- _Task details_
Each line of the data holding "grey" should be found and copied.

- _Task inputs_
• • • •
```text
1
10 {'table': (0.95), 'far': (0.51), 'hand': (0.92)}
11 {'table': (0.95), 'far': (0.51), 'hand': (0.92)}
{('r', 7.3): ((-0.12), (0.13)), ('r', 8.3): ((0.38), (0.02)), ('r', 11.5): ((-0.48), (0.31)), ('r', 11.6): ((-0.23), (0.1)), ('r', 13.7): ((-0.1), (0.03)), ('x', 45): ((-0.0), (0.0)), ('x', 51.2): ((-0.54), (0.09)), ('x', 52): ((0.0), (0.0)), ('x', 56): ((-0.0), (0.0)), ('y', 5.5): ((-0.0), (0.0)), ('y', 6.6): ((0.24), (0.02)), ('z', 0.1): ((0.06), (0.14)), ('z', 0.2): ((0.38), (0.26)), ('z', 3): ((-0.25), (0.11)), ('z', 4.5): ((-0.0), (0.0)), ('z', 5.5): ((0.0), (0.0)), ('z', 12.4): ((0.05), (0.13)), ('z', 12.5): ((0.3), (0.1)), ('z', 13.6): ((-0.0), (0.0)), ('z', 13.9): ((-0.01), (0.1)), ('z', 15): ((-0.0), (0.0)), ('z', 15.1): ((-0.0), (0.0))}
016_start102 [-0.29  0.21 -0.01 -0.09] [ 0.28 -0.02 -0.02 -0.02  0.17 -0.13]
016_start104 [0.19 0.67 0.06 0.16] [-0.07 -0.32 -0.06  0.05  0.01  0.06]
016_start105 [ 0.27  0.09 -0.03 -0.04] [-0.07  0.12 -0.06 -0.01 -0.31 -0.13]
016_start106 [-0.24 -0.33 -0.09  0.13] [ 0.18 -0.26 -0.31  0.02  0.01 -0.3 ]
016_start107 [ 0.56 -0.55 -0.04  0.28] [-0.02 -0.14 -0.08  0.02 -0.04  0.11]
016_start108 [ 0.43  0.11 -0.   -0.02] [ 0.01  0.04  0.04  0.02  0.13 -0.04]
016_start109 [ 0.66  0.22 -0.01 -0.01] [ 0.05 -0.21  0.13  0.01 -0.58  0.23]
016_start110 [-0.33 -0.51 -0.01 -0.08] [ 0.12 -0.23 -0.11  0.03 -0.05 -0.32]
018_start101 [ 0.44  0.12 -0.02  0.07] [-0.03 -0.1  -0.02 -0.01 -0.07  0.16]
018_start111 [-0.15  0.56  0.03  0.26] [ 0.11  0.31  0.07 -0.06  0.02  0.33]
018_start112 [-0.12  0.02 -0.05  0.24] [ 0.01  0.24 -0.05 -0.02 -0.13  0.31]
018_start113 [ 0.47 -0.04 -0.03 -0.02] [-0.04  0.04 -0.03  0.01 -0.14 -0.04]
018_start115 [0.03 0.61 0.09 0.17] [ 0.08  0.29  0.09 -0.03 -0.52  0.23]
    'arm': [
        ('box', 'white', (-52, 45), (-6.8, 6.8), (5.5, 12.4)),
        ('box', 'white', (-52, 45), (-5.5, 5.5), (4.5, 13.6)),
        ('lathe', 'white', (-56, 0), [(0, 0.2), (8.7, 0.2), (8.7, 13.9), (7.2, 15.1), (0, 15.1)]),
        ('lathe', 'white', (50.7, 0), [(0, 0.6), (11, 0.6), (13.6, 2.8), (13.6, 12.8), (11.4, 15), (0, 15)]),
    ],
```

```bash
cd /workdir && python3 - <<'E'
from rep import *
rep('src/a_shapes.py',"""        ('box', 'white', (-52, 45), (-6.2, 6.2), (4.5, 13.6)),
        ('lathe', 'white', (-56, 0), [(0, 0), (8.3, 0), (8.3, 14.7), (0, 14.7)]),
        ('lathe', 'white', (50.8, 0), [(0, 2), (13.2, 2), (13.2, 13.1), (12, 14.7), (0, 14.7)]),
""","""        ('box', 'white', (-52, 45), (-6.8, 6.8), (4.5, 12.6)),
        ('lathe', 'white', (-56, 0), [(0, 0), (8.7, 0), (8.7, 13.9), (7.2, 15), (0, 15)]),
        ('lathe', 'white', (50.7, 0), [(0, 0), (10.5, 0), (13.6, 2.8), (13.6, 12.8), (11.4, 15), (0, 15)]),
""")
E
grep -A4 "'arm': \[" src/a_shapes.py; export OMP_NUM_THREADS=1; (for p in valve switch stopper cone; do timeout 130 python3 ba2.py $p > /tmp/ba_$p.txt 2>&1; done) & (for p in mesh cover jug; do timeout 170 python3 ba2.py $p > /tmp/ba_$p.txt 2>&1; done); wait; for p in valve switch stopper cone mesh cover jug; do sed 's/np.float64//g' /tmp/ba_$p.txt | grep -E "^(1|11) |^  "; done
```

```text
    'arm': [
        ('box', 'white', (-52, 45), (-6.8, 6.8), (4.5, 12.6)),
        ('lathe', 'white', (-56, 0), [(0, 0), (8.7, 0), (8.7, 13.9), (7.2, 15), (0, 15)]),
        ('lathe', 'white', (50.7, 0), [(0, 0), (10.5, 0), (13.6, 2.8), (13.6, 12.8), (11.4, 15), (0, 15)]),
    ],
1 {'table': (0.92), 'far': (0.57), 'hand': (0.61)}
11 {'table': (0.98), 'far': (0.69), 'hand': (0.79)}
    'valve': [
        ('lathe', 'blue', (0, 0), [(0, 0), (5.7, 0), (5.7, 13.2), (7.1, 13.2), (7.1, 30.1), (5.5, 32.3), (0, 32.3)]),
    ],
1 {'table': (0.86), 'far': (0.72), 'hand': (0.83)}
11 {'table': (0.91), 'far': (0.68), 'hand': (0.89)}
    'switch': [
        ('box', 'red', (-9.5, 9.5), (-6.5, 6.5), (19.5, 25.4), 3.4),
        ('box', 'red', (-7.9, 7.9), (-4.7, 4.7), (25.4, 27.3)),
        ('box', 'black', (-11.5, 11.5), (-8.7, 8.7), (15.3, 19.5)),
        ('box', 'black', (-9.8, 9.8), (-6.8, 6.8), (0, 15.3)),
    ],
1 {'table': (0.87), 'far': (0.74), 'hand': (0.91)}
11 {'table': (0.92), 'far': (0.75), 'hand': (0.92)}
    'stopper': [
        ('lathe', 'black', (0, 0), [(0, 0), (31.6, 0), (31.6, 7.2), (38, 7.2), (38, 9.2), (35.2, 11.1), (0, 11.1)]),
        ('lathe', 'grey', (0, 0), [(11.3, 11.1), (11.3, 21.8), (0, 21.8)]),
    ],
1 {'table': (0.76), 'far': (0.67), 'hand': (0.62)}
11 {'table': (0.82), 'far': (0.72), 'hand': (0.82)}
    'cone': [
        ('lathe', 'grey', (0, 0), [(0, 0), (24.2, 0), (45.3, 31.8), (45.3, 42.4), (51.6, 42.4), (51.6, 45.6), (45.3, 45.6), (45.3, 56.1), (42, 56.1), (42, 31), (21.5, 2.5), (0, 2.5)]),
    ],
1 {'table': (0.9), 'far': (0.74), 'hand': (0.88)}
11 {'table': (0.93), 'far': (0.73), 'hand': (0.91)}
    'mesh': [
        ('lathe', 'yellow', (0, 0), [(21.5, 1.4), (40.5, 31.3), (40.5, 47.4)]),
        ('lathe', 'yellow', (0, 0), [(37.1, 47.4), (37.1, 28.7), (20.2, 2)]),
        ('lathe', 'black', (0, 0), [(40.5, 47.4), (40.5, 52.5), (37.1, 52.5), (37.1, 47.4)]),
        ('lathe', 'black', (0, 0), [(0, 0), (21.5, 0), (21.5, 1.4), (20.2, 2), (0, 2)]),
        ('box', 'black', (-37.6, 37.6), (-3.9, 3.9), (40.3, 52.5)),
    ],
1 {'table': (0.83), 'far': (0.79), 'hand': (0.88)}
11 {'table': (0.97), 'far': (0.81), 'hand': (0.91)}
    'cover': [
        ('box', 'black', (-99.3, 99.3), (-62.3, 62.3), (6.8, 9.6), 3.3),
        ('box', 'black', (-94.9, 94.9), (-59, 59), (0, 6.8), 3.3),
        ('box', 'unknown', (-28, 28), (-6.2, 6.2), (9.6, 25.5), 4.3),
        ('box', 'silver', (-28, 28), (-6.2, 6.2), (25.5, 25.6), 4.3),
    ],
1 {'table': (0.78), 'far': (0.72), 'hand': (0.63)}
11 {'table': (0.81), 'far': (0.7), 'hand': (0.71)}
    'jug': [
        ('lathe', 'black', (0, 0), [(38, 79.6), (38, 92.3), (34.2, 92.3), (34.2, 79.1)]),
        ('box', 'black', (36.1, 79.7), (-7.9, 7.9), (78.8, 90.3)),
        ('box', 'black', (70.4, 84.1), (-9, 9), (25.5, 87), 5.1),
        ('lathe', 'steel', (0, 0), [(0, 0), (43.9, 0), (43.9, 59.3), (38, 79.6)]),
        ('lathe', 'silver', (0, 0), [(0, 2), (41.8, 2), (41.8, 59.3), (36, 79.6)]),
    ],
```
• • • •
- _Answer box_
        ('lathe', 'grey', (0, 0), [(11.3, 11.1), (11.3, 21.8), (0, 21.8)]),
        ('lathe', 'grey', (0, 0), [(0, 0), (24.2, 0), (45.3, 31.8), (45.3, 42.4), (51.6, 42.4), (51.6, 45.6), (45.3, 45.6), (45.3, 56.1), (42, 56.1), (42, 31), (21.5, 2.5), (0, 2.5)]),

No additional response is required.